Capitec lifted headline earnings 15% to R9.7 billion in its 2023 financial year and raised the dividend by the same percentage to R42 a share as the digital bank crossed the 20 million client mark for the first time, or nearly a third of the local population.
Despite good earnings growth, the share price fell 5.39% to R1654.72 on the JSE by early yesterday afternoon.

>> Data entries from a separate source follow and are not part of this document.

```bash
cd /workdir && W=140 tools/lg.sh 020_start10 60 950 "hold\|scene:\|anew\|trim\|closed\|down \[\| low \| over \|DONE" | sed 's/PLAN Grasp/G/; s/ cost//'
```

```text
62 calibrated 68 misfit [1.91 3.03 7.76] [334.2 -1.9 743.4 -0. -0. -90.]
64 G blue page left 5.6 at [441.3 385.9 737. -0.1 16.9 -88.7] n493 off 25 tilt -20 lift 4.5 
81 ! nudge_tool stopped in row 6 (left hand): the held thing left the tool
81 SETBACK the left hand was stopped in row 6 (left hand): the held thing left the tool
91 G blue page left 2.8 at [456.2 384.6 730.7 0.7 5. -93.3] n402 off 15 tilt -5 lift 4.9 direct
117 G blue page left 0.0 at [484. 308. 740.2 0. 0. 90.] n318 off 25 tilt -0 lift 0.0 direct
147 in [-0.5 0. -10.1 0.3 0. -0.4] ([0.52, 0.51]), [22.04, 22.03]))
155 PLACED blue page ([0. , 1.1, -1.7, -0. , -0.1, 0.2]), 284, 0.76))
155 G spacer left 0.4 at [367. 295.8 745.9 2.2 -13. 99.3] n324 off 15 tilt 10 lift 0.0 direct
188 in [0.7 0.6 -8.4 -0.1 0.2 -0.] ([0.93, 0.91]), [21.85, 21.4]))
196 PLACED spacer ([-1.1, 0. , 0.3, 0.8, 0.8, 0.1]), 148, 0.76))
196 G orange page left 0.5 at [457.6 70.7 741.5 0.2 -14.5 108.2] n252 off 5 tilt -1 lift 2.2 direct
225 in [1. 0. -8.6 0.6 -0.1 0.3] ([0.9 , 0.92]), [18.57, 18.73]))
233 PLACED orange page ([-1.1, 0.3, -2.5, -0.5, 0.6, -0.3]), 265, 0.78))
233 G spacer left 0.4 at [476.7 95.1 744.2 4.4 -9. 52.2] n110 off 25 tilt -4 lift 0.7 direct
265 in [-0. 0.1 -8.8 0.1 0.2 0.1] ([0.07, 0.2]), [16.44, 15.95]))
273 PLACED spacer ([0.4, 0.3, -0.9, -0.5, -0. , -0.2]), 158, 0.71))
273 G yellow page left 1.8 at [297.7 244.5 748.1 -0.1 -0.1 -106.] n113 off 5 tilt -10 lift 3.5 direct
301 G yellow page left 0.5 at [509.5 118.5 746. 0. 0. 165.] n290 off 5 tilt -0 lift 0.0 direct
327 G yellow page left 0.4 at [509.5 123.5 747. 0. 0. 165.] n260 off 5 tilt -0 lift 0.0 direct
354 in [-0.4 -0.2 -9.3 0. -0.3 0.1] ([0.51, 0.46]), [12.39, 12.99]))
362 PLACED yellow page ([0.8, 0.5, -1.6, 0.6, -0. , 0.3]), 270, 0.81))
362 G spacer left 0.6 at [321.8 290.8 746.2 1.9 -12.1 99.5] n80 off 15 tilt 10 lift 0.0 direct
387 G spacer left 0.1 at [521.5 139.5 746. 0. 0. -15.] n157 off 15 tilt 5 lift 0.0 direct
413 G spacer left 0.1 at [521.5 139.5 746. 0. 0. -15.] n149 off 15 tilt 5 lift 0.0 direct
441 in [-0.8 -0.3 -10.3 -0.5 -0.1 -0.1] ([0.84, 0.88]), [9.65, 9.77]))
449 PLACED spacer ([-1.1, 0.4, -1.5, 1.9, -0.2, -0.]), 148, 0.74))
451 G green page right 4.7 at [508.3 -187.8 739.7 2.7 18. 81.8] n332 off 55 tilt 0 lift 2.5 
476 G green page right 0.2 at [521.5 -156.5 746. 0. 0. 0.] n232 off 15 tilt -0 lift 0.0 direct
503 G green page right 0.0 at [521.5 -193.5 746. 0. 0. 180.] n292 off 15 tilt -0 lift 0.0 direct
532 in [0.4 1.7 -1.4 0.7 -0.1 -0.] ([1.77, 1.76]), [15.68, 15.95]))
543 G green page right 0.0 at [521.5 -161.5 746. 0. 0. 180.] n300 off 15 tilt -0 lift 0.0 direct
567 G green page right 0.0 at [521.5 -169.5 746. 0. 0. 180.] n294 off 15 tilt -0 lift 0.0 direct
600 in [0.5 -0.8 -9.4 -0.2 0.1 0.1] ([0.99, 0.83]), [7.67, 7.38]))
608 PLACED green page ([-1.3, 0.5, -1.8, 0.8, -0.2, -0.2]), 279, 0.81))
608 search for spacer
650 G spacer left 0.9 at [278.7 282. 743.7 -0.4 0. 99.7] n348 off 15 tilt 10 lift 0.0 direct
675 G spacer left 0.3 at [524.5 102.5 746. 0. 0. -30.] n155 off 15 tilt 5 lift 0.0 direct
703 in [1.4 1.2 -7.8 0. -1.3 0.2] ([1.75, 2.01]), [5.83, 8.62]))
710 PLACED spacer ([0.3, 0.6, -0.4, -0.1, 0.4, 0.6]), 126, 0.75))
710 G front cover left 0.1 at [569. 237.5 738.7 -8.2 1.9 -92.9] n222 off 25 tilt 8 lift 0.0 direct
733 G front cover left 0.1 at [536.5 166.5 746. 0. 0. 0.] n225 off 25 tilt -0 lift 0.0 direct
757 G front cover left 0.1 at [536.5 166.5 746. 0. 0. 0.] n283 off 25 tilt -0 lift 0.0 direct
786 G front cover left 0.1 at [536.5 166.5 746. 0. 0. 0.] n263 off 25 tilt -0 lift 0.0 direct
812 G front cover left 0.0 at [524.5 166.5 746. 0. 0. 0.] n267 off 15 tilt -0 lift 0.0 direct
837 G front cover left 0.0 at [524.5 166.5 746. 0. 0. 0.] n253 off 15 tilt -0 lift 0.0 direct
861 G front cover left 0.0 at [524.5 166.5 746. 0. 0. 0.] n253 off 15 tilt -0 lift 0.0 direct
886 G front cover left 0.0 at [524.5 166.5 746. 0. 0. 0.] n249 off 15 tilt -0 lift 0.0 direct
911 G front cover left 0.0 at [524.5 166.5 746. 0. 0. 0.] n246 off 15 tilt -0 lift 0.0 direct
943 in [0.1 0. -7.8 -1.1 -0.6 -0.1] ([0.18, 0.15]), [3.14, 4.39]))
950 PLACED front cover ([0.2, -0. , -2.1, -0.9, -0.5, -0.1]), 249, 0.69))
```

ThePassiveIncomeGuy (@hazelwood_dave) commented on Twitter: “Capitec.Their non-performing loans has shown a worrying increase. Capitec management says this is worse than they expected. Bear in mind the full effects of higher interest rates, inflation and load shedding will only show this year.”
Wayne McCurrie (@wayneMcCurrie) tweeted: “Capitec results. Earnings up 15%. Disappointing at a 22 P/E ratio. Share down 5%.”
Operating profit before tax increased 12% to R12.2bn and headline earnings a share rose 15% to 8 420 cents. The number of clients increased 11% to 20.1 million, with 11.4 million digital clients.
CEO Gerrie Fourie said in a telephone interview yesterday that while reaching more than 20 million clients was an achievement in itself in a population of 58 million, with the number rising at some 180 000 per month, the bank’s aim was how best to add value to those clients.
The bank’s data showed its clients, on average, spent 8% more on groceries and 16% more on fuel in the 2023 financial year compared to the previous year.
The increase in spending on groceries was tempered by the effect of clients trading down to buy less or to buy more affordable brands.
The average monthly spend on a home loan increased 20% and on vehicle finance by 15% while income only grew by an average 4% as compared to 10% for the comparative period, leaving people strapped for cash.
Capitec’s retail bank and insurance business's profit increased by 12% to R9.3bn. Although from a smaller base, the business bank's profits surged by 124% to R389m.
“South Africa has over 2.5 million SMEs that contribute around 40% to the GDP (gross domestic product). We believe these are often underserved and burdened with expensive and complex banking solutions. Offering simple, transparent and more affordable banking to these businesses can unlock economic potential,” Fourie said.
Operating expenses fell 5%, taking into account higher than normal bonuses and an empowerment scheme the previous financial year, including additional costs of R200m for load shedding-related expenses, said Fourie.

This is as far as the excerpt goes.